All of this begs the question, why do teens engage in drinking when it can be so dangerous? Well, one big problem surrounding teenage and underage drinking is the over-glamorization and normalization of alcohol and being intoxicated. Movies and television help to perpetuate the stereotype that drinking at a young age is ok, and a normal part of life. Not only this, but there has been an increase in the number of alcohol brands showing up in movies that are rated PG-13. One study conducted by JAMA compiled the top 100 films from the years 1996 through 2009, a total of 1400 movies, and discovered 2,433 alcohol brand appearances, which is more than enough to implant the want to drink alcohol in any teenager’s brain.
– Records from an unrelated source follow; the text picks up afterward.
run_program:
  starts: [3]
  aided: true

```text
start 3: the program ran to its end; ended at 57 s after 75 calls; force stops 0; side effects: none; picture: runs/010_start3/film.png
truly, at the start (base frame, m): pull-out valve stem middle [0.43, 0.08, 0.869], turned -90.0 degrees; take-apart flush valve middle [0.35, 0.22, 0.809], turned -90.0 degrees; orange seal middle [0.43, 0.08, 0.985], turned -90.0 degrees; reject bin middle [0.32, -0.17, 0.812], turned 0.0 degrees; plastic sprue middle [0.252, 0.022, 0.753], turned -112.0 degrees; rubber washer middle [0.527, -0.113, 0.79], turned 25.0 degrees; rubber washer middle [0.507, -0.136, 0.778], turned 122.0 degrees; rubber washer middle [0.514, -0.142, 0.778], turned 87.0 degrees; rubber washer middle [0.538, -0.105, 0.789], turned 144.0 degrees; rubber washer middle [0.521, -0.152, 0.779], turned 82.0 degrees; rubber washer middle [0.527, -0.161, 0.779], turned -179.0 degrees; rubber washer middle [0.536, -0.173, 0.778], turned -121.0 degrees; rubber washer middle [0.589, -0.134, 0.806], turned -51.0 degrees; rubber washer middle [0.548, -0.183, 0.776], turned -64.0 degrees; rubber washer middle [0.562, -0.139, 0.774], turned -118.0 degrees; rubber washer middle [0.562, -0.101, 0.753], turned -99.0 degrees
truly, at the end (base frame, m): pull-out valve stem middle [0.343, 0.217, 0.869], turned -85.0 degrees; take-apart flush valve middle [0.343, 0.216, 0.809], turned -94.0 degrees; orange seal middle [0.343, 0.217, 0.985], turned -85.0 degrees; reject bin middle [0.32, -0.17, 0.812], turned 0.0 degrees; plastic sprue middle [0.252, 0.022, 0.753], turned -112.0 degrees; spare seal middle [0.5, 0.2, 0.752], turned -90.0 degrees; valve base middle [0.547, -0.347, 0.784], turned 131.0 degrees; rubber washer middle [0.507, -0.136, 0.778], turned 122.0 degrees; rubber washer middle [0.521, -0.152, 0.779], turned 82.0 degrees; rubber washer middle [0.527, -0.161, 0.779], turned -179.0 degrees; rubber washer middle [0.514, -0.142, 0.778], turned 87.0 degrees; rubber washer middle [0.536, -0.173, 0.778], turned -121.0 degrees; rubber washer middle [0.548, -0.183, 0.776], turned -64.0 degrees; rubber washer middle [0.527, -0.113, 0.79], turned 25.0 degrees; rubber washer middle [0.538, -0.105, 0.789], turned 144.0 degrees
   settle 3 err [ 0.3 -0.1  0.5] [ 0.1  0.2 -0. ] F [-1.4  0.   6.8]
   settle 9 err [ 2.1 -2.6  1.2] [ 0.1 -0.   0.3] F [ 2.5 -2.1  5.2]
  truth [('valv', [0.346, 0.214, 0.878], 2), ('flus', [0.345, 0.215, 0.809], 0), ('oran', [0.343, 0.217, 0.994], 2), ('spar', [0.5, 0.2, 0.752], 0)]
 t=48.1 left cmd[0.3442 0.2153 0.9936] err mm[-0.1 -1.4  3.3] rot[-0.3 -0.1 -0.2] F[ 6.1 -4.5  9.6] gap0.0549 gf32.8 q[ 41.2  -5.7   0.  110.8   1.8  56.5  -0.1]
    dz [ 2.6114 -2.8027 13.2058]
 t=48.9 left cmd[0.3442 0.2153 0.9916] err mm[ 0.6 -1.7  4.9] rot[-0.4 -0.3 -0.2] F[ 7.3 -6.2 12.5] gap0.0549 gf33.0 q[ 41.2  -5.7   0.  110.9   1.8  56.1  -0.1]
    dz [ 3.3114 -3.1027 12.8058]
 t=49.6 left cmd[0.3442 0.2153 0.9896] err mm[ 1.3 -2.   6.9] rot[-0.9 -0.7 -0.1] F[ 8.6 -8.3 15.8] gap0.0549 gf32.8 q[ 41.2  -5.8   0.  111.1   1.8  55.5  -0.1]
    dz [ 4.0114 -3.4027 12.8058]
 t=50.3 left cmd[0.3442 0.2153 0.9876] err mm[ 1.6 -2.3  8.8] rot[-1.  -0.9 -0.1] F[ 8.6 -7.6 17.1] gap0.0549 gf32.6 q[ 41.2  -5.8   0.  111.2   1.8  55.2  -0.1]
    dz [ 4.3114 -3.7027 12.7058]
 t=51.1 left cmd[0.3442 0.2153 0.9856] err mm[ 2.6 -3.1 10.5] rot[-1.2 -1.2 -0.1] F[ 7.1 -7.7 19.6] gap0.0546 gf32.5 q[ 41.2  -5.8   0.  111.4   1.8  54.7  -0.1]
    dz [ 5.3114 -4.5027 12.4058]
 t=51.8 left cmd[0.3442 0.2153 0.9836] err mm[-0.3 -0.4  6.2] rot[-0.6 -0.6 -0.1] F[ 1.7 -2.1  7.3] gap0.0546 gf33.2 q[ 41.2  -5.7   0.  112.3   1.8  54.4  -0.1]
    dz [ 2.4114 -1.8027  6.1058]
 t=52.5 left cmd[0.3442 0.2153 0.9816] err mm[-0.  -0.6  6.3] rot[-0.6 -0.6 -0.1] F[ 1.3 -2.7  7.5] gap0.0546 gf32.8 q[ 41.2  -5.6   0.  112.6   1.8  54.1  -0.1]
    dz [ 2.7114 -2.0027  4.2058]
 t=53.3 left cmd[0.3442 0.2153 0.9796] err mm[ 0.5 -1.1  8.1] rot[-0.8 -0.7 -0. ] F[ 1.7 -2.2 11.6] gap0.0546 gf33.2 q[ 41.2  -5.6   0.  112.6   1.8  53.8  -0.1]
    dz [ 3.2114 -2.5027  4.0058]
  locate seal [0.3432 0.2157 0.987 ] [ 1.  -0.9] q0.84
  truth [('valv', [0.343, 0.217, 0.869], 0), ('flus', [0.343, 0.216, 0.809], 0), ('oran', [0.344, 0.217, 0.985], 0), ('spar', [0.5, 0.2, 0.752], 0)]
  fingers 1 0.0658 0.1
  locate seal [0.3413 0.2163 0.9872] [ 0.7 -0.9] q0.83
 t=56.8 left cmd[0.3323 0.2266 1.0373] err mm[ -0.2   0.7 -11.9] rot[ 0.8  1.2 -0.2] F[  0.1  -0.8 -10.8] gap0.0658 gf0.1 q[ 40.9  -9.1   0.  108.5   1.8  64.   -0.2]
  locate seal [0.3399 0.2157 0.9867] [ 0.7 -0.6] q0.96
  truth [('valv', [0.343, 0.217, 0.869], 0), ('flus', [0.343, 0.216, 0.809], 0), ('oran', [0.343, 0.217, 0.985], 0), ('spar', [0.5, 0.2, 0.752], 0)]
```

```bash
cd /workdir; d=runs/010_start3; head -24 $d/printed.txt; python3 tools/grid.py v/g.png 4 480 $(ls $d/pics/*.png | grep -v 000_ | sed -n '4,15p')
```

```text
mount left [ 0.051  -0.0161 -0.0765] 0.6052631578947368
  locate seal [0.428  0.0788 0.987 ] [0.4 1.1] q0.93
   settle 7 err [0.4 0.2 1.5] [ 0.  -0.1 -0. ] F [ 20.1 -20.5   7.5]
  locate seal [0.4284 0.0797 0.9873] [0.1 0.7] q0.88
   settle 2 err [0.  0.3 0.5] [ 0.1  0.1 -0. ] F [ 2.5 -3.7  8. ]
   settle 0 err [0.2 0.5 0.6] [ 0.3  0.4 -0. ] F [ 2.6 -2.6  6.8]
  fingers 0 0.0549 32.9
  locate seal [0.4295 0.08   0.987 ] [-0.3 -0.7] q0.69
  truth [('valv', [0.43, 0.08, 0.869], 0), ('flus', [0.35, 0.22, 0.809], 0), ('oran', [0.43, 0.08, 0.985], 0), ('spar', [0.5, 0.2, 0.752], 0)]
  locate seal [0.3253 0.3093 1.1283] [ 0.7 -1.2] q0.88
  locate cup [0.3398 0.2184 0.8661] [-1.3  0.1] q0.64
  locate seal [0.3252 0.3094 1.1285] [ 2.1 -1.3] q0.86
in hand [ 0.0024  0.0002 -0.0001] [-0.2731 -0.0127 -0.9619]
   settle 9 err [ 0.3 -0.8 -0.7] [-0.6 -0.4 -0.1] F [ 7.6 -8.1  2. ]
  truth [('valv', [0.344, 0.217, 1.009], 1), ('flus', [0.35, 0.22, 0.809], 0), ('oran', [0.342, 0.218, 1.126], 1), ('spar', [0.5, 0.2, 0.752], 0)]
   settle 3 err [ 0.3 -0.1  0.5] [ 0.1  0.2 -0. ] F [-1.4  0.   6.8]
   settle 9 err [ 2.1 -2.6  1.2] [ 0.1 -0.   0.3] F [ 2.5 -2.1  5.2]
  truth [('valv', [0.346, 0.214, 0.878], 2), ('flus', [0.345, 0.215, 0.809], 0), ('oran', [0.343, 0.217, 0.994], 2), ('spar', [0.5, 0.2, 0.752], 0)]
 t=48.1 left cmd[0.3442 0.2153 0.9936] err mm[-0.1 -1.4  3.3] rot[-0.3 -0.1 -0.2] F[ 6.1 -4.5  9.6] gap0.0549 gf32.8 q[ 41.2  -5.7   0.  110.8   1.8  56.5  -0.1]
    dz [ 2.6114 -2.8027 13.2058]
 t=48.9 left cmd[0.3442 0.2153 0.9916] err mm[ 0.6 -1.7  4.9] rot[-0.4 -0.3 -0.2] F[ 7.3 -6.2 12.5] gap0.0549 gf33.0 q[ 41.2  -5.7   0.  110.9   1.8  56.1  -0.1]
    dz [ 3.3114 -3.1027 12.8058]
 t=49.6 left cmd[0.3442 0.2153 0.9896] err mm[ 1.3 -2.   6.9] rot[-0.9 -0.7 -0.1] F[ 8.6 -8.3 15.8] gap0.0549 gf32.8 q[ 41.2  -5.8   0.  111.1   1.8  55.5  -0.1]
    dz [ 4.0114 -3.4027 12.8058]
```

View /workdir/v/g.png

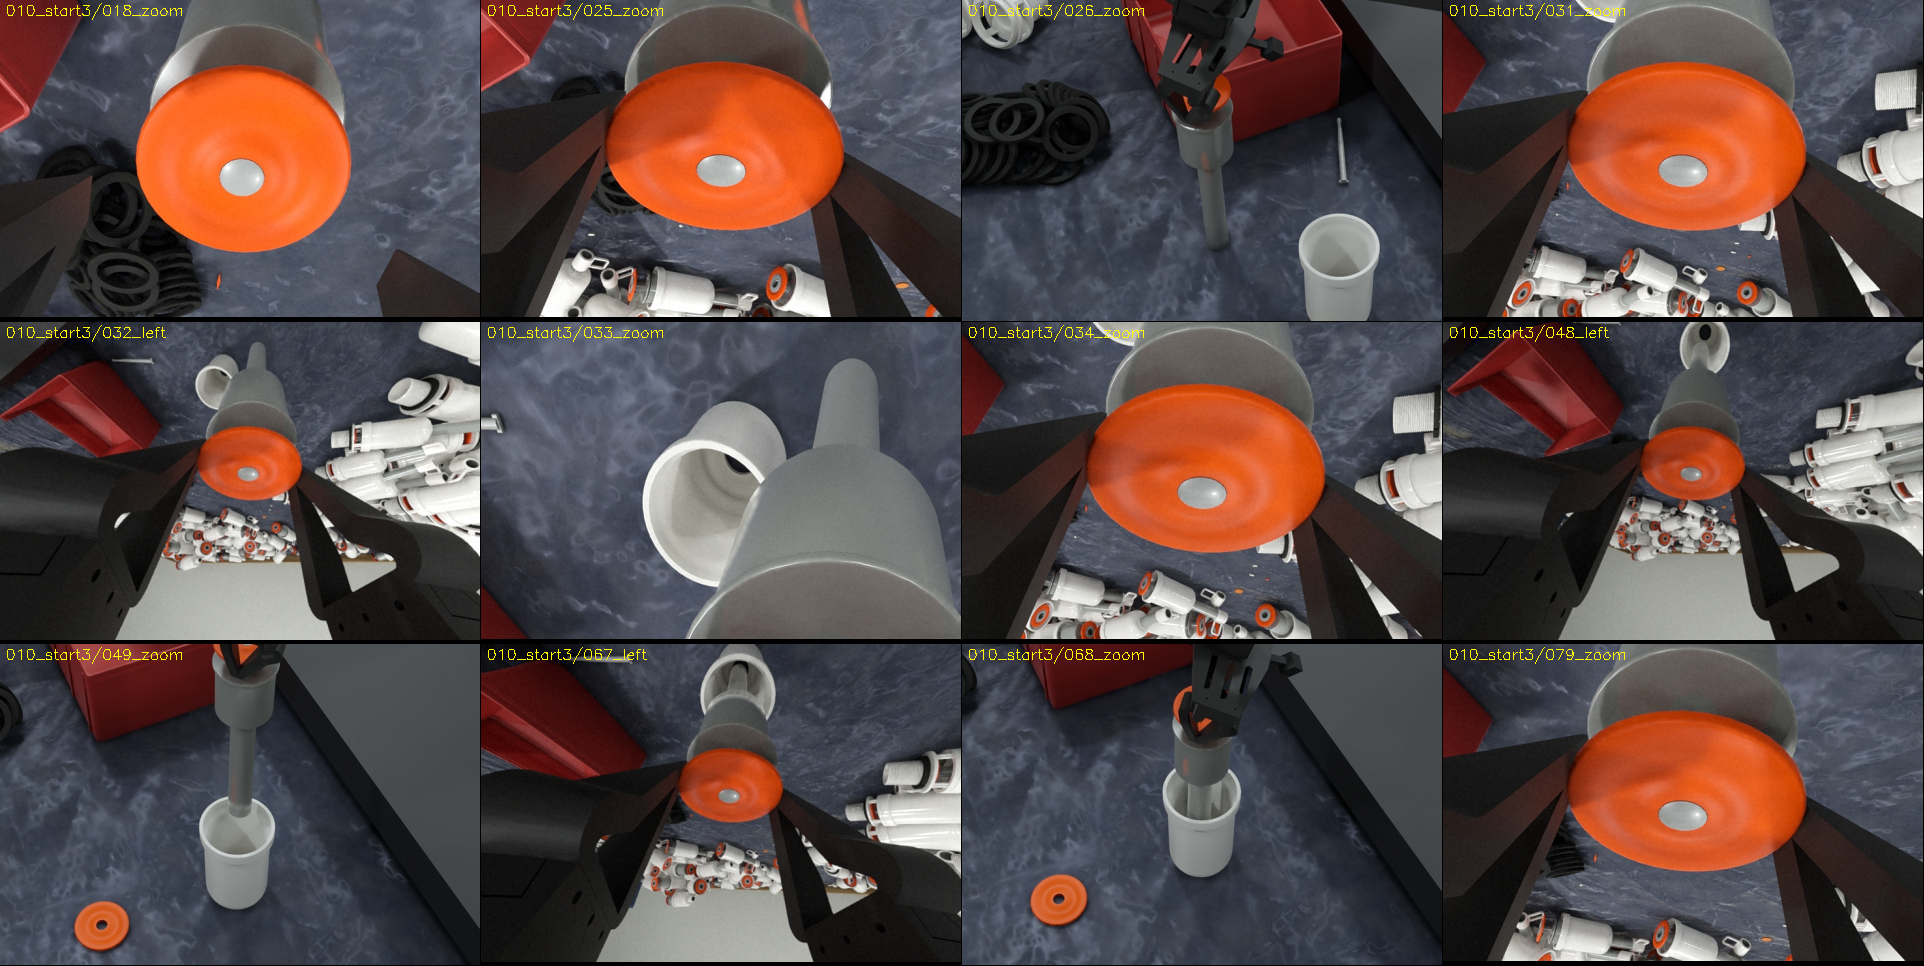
Another study sponsored by the University of Bristol revealed that adolescents who had been exposed to large numbers of scenes including alcohol consumption in films were more likely to drink. These teens were 20% more likely to try alcohol, and 70% more likely to binge drink. Now just because a character on television or in a movie drinks doesn’t automatically make a teenager want to try drinking alcohol, but the more adolescents are exposed to the idea of drinking, the more normal it seems to at least try drinking.
This brings us to yet another issue. The overexposure of alcohol consumption in films and media. With big companies pushing their products in movies, it becomes increasingly difficult for young people not to become interested. For this reason, some people are calling for films showcasing alcohol to raise their viewing age from 13 to 17 (PG-13 rating to R rating).
Even though this is a problem, some companies are attempting to combat these negative messages. One campaign called “ATI” (or Above The Influence) is funded both publicly and privately and hopes to prevent alcohol and drug use in teenagers. The United States Office of National Drug Control Policy spent $540 million to get the campaign off of the ground, an amount which was later matched by private companies who supported the initiative. Another popular campaign is the “truth” campaign. This project hopes to combat the use of cigarettes and electronic nicotine products by adolescents. Both of these campaigns advertise on television but are starting to spread their messages on social media apps like Instagram and Snapchat, where teens spend a lot of their time.
In conclusion, alcohol use by teenagers and adolescents is an epidemic. However, it is not unsolvable. The number of young people who drink as teens in high school has diminished to only 35% as of 2016, and with the amount of effort being put into stopping teens from becoming involved with alcohol, a solution may be closer than what was previously thought. As for the damage made to the hippocampus and white matter part of the brain, since young minds are still developing, it is easier to restore some of what may have been lost. While no one can completely reverse the effect of alcohol on the teenage brain, if an adolescent’s drinking problem is caught early enough, there is hope for a nearly complete recovery.
Even with the ability to restore the brain, it is still very important to keep teenagers away from the alcohol epidemic. Teens are more likely to become alcoholics than adults are, and there is too much to risk.